= Harry Monkhouse =

Monkhouse as Bartolo in The Mountebanks, 1892

Harry Monkhouse was the stage name of John Adolph McKie (18 May 1854 – 18 February 1901), a comic actor and singer. He appeared in the British provinces, the West End and featured in a round the world tour of A Gaiety Girl in 1893 to 1895.

==Life and career==
Monkhouse was born in Newcastle-upon-Tyne and was educated at the local grammar school. He acted as an amateur before turning professional, aged 17. At the Grecian Theatre, London in 1879 he came to public notice in The Black Flag playing the comic role of Sim Lazarus in an otherwise serious drama. Having come to the attention of West End managers, he obtained engagements at the Alhambra and the Gaiety theatres, appearing in Arthur Matthison's burlesque melodrama More Than Ever in November 1882. The following March he appeared as Tête de Veau in Blue Beard by F. C. Burnand, with Nellie Farren and Frank Wyatt.

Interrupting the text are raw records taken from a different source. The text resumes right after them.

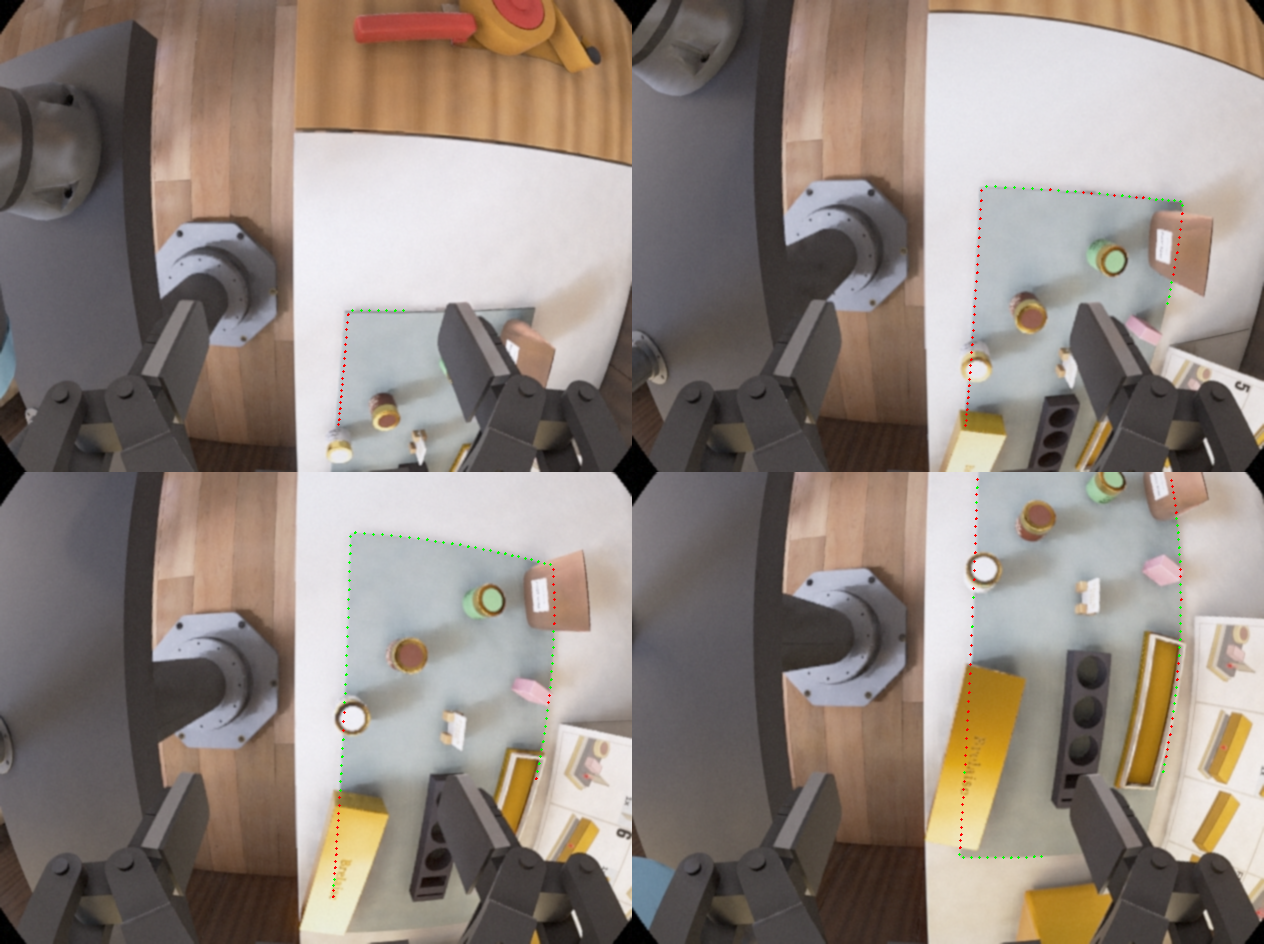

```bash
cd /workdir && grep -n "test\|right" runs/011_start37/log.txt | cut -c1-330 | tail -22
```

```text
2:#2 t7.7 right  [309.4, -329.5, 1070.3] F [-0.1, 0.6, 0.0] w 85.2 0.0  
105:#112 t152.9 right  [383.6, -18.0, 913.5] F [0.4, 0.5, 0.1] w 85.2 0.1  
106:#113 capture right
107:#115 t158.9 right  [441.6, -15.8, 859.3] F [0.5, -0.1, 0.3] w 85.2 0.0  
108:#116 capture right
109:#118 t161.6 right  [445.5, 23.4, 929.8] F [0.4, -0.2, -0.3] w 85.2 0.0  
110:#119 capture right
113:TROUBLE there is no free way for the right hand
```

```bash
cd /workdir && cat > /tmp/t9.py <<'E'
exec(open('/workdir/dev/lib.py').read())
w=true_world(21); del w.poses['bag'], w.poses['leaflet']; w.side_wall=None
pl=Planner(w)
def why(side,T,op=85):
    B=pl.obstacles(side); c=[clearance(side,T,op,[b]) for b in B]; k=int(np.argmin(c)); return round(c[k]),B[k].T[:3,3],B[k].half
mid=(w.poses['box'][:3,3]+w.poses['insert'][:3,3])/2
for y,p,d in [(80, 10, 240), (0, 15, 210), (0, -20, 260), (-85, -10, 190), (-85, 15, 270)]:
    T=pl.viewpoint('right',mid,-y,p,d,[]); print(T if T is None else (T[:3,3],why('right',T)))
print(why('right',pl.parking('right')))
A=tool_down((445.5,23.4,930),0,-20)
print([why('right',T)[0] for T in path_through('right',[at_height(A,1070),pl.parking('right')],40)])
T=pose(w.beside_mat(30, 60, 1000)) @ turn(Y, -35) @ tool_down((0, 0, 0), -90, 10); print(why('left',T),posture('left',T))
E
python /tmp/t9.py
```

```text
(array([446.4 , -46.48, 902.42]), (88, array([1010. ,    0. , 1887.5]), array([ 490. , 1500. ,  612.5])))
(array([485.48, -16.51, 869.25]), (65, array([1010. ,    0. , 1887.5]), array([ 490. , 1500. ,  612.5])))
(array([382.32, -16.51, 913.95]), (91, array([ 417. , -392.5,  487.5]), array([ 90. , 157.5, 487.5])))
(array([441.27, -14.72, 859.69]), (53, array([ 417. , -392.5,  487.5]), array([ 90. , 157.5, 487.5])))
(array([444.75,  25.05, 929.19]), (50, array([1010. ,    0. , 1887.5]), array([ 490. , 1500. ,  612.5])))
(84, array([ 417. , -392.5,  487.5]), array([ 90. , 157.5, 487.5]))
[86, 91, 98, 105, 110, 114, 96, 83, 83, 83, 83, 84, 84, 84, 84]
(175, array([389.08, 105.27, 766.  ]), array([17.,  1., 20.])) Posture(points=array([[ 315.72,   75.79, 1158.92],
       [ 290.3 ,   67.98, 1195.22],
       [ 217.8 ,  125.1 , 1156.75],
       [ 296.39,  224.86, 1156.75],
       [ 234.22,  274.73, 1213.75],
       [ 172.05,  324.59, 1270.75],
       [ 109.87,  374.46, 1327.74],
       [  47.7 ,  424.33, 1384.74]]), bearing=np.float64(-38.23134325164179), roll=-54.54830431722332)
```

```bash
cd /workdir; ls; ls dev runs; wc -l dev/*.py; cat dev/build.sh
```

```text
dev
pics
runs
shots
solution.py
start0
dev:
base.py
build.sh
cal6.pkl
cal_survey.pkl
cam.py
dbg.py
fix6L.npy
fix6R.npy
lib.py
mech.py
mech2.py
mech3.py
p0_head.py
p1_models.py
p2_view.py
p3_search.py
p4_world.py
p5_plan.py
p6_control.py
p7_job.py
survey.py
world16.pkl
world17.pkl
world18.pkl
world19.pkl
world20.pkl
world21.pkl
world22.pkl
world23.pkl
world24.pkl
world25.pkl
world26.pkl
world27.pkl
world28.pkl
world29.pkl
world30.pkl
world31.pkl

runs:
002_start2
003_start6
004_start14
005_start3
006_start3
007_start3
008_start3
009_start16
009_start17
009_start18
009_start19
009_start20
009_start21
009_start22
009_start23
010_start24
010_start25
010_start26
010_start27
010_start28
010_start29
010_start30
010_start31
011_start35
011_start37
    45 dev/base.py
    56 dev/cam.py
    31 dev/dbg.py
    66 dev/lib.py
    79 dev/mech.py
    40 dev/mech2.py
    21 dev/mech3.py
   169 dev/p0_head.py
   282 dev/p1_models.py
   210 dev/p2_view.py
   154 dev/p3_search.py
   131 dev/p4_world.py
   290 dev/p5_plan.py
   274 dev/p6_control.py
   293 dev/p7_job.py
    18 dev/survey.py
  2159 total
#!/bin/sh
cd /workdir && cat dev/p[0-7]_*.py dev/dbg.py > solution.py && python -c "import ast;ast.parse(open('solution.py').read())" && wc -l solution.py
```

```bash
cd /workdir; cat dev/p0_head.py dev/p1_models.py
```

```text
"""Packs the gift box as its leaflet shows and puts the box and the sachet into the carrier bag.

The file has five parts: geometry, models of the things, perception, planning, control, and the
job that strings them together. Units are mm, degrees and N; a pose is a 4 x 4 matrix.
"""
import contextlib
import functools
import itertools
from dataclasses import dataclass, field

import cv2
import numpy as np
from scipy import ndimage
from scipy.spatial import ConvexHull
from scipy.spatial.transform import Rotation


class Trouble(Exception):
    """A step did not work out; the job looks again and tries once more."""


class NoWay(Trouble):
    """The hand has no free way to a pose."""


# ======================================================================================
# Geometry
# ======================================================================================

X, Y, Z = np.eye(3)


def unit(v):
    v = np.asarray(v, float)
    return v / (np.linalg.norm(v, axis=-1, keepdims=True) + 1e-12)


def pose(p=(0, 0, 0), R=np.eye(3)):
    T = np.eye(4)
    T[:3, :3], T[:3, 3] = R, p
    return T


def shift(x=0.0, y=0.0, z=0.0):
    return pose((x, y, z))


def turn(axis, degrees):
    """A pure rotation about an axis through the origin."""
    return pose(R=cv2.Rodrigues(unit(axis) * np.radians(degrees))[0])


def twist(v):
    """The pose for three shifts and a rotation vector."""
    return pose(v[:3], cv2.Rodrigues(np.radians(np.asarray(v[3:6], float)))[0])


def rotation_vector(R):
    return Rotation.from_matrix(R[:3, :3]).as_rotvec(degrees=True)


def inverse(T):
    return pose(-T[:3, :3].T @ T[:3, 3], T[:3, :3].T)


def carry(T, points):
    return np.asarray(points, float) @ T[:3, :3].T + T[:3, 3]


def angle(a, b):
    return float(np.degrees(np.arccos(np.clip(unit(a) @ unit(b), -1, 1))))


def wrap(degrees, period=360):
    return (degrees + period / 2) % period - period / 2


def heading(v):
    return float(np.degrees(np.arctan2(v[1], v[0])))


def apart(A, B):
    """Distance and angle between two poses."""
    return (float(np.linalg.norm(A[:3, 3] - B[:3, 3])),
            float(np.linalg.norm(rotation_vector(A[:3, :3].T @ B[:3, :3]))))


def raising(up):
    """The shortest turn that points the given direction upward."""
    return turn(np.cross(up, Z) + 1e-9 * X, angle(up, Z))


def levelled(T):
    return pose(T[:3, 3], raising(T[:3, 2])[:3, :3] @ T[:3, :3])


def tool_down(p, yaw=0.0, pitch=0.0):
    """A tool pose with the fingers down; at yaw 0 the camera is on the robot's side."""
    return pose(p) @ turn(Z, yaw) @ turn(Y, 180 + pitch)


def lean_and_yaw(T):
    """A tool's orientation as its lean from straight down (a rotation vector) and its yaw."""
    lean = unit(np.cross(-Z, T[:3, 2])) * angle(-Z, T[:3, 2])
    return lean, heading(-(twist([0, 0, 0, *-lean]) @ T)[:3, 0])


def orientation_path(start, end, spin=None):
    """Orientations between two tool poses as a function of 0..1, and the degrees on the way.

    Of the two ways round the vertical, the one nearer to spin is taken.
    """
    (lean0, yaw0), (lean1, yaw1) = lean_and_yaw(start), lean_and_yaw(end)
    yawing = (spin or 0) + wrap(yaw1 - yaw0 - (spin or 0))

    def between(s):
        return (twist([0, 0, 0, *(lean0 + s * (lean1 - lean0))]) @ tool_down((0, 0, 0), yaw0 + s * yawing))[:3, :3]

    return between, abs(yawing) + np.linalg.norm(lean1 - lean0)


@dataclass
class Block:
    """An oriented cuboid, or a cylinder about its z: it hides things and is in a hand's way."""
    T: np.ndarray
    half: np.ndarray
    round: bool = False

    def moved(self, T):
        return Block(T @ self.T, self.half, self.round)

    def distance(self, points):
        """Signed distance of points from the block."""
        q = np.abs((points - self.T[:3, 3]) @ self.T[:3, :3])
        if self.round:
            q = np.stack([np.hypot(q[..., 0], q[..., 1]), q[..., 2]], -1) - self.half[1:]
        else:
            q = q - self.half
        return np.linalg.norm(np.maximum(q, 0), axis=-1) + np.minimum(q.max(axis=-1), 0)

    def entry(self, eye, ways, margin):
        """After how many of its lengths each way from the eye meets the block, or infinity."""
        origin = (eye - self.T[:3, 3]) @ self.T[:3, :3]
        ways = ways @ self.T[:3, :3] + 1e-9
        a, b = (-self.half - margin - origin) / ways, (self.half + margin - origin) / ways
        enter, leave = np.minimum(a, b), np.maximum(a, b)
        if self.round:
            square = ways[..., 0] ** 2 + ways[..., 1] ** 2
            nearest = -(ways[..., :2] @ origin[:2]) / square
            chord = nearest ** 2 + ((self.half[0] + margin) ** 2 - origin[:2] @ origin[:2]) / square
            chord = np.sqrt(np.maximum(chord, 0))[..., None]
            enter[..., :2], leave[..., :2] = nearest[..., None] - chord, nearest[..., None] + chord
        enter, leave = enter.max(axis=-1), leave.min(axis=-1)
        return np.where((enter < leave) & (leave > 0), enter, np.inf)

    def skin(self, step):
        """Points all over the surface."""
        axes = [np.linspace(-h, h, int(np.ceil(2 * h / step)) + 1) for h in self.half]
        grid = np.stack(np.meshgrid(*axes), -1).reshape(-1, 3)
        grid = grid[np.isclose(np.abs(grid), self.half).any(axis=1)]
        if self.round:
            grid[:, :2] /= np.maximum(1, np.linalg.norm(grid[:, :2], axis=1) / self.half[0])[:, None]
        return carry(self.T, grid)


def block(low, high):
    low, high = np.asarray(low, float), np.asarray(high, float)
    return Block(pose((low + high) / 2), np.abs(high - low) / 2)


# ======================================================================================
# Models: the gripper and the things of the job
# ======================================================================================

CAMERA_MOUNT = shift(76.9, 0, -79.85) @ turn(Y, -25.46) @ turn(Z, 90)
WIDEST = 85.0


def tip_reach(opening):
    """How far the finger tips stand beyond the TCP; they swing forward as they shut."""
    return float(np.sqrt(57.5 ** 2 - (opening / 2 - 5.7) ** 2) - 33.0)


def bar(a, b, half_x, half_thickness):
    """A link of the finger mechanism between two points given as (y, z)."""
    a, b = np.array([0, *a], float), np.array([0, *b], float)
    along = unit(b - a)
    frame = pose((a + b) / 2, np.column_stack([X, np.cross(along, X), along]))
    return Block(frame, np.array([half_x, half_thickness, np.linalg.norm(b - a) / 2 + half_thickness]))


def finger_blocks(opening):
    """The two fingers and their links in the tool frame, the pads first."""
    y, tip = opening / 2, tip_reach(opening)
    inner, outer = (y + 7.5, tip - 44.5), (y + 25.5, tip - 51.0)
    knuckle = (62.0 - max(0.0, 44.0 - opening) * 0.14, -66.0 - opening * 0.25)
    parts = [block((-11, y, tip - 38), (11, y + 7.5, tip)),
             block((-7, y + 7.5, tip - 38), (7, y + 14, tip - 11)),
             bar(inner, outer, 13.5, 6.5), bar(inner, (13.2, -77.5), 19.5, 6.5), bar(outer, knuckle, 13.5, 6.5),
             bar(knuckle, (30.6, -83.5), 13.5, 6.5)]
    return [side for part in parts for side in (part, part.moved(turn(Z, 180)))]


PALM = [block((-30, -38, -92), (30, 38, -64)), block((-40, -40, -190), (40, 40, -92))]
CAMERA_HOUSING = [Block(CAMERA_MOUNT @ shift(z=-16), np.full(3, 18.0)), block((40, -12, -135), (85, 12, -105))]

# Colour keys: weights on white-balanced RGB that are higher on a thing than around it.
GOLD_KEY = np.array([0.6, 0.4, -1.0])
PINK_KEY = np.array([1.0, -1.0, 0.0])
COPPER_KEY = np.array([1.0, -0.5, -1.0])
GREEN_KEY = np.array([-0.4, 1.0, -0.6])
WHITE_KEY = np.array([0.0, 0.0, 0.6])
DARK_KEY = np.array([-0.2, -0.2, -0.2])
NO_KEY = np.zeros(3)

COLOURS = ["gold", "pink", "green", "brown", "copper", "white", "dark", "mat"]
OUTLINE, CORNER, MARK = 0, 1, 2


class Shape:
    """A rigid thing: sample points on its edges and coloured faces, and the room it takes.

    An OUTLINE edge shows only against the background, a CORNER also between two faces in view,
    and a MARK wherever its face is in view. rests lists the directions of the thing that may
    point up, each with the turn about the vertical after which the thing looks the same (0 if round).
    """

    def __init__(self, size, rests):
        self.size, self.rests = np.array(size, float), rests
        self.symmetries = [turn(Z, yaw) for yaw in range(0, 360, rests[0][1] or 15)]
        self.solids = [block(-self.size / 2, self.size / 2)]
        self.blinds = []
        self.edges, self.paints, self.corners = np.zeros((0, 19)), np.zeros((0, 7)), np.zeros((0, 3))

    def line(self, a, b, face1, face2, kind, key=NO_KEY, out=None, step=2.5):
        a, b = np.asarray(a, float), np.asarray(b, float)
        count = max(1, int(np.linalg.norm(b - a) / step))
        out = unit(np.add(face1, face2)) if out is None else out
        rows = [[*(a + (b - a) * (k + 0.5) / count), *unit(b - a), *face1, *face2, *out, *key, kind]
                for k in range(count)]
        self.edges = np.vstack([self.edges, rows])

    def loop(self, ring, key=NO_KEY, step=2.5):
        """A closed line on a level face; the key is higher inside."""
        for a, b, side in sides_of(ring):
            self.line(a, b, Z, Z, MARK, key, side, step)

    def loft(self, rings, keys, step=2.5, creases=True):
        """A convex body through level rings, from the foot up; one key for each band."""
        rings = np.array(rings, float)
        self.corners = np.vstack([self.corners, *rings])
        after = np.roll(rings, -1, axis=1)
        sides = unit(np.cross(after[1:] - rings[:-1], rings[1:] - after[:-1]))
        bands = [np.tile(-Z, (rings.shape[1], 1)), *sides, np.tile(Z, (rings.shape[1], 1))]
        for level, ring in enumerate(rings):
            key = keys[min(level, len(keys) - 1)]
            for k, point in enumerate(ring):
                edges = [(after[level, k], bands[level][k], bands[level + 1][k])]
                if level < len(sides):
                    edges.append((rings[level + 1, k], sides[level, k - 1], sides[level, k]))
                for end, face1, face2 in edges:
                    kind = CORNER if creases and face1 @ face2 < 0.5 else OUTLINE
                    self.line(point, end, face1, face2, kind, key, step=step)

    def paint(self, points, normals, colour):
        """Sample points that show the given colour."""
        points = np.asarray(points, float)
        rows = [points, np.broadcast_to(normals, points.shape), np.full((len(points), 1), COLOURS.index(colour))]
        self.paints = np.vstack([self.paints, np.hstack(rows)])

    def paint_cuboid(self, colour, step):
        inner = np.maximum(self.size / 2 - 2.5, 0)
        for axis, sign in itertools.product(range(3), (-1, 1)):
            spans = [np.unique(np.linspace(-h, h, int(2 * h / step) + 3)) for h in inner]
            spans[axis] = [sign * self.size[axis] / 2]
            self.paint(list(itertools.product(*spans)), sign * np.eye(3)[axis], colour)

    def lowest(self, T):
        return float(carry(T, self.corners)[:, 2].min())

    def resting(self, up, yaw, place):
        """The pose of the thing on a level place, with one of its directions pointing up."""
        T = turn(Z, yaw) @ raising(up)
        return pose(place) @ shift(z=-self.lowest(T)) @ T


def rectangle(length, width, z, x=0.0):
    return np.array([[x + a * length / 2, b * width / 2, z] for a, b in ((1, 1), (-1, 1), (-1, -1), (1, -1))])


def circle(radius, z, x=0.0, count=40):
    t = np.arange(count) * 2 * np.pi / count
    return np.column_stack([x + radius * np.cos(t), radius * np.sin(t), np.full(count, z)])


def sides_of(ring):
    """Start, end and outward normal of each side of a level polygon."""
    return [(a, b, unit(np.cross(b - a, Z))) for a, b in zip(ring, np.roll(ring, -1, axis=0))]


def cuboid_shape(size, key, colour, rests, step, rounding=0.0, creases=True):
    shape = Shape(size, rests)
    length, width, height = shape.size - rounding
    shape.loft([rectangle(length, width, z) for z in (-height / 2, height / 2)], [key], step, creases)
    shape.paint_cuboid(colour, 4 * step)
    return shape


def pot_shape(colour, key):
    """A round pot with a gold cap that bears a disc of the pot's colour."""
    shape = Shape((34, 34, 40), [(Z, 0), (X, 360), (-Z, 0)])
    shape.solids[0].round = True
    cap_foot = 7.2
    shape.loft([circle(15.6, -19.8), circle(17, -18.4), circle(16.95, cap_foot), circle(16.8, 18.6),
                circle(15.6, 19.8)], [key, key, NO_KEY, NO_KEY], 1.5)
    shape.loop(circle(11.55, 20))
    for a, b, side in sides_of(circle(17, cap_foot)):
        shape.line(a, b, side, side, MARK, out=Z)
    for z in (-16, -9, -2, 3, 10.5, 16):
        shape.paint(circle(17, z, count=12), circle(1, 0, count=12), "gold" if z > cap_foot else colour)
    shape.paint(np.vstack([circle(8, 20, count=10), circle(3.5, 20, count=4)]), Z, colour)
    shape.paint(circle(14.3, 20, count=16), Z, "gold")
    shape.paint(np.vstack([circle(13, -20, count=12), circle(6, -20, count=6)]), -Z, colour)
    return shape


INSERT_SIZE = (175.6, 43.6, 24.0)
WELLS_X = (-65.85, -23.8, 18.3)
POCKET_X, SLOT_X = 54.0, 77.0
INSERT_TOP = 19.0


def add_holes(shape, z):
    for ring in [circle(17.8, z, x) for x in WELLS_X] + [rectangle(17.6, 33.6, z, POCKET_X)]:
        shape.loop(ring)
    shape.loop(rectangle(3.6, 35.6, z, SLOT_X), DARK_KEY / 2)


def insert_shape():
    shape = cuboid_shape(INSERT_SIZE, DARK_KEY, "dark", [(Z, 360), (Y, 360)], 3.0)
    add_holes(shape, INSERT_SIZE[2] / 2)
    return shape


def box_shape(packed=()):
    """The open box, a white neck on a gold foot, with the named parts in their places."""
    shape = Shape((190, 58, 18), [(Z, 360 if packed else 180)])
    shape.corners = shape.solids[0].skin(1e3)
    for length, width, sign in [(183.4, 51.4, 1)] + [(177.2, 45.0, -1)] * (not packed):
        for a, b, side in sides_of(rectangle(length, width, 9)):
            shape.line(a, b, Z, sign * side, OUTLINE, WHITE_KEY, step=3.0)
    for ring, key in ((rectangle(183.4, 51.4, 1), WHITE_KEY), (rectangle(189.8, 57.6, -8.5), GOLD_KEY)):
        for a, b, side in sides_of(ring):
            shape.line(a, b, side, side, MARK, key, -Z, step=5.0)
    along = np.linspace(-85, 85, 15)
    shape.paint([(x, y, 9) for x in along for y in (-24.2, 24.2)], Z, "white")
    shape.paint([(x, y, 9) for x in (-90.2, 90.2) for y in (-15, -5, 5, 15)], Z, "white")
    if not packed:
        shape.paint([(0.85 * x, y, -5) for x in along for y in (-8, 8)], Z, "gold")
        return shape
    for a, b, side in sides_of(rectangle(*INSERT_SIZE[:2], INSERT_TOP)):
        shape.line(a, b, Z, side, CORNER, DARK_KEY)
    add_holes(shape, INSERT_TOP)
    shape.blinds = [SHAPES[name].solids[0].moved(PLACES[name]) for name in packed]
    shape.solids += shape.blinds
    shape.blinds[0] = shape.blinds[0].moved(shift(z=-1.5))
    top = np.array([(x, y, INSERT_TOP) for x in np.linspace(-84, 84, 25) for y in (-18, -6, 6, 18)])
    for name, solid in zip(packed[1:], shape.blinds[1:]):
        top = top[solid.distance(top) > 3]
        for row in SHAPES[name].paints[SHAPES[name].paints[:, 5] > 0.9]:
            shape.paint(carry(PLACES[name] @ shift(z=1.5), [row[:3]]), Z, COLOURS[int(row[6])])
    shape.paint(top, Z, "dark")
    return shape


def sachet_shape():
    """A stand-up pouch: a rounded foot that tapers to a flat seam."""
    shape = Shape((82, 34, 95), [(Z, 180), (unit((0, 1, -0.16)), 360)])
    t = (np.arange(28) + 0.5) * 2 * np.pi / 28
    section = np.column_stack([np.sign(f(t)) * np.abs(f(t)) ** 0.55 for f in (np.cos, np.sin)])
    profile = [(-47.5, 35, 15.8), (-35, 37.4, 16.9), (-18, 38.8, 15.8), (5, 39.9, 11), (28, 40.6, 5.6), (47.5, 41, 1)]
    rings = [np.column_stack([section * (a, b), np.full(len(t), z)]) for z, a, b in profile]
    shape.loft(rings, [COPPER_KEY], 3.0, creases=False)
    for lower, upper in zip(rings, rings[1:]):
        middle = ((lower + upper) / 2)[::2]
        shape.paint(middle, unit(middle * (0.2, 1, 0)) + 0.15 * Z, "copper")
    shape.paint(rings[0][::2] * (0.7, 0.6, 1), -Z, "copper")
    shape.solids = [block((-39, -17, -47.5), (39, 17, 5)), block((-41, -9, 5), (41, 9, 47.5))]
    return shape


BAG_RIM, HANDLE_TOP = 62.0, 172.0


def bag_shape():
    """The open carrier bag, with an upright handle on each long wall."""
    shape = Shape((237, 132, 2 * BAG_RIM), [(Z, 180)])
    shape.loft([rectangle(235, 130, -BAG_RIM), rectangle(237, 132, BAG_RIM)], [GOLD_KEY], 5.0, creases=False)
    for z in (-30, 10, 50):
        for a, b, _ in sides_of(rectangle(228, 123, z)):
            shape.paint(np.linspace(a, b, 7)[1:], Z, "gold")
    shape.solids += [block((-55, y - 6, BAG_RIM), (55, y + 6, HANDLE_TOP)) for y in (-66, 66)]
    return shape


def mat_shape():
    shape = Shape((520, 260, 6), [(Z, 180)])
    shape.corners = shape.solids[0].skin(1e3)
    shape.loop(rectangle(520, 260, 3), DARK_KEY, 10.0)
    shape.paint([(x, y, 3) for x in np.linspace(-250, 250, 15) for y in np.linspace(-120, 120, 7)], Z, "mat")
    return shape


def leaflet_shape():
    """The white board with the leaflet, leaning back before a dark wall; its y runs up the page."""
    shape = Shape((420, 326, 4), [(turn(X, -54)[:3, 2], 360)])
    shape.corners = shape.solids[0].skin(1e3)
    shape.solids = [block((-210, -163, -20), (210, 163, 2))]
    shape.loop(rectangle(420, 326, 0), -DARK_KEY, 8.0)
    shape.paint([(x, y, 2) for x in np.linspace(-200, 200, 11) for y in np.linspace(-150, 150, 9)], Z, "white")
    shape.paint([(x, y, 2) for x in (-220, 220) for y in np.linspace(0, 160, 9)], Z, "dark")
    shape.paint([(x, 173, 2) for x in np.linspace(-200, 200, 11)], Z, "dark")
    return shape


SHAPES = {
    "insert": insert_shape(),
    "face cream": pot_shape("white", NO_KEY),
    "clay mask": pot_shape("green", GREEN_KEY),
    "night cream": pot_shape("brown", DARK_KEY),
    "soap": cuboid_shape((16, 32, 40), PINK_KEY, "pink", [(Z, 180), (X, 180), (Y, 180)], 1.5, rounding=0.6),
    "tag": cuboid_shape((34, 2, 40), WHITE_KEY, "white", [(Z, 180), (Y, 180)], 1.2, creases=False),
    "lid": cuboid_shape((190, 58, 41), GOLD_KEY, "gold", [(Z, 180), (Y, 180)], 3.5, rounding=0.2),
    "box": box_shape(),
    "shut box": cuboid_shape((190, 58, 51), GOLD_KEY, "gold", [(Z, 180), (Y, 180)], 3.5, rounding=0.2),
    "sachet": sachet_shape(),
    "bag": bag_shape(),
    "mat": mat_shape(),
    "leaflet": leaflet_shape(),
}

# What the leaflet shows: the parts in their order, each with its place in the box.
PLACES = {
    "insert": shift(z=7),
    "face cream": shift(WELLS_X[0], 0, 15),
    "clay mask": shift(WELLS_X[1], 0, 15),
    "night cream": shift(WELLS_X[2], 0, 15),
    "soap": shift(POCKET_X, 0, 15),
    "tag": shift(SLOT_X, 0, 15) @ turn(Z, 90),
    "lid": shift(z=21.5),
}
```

When Farren enlisted some of her colleagues at the Gaiety for a tour of the British provinces Monkhouse joined her, and subsequently he went on tour on his own account with a "farcical burlesque comedy" called Larks, first produced in Southport in February 1886. In 1889 Monkhouse again appeared in London, playing Bouillabaisse in Robert Planquette's Paul Jones for the Carl Rosa opera company at the Prince of Wales Theatre. In Marjorie (January 1890), he was Gosrie, and in Captain Therese (August 1890) he played M. Duvet. In The Rose and the Ring (December 1890) he was cast as Valoroso.

Monkhouse (left) as Sir Tristram Testy in Maid Marian, 1891, with Harry Parker and John Le Hay

In February 1891 Monkhouse played Sir Tristram Testy in Maid Marian by Harry B. Smith and Reginald De Koven. In June of that year he succeeded Lionel Brough as Vanderkoopen in La Cigale in a long run at the Lyric Theatre. After touring in his own production of Pat, he returned to the West End in 1892 to play Bartolo in The Mountebanks by W. S. Gilbert and Alfred Cellier; The Era said of his performance that it compelled the audience to hold their sides, "for we laugh until they ache".

In October 1892 Monkhouse played Don Pedro in Charles Lecocq's Incognita at the Lyric. The following January at the Shaftesbury Theatre he produced but did not appear in La Rosière, his own adaptation of Jaconde, an old French opéra comique with new music by Edward Jakobowski. After appearing as Carambollas in The Magic Opal at the Lyric and in the title role in Poor Jonathan he played the Rev Montagu Brierly in A Gaiety Girl in the West End in 1893–1894 and then on a world tour in 1894–1895. Back in the West End, he created the roles of Marquis Imar in The Geisha in April 1896, and Sir Titus Wemyss in The Circus Girl in December of that year. He then revived Larks for a provincial tour, before returning the cast of The Circus Girl.

In November 1900 Monkhouse, together with Decima Moore, joined the cast of the long-running Florodora at the Lyric. While he was in this run he was declared bankrupt, having sustained heavy losses with his touring company. He died the following February in St Thomas' Hospital, London, aged 46.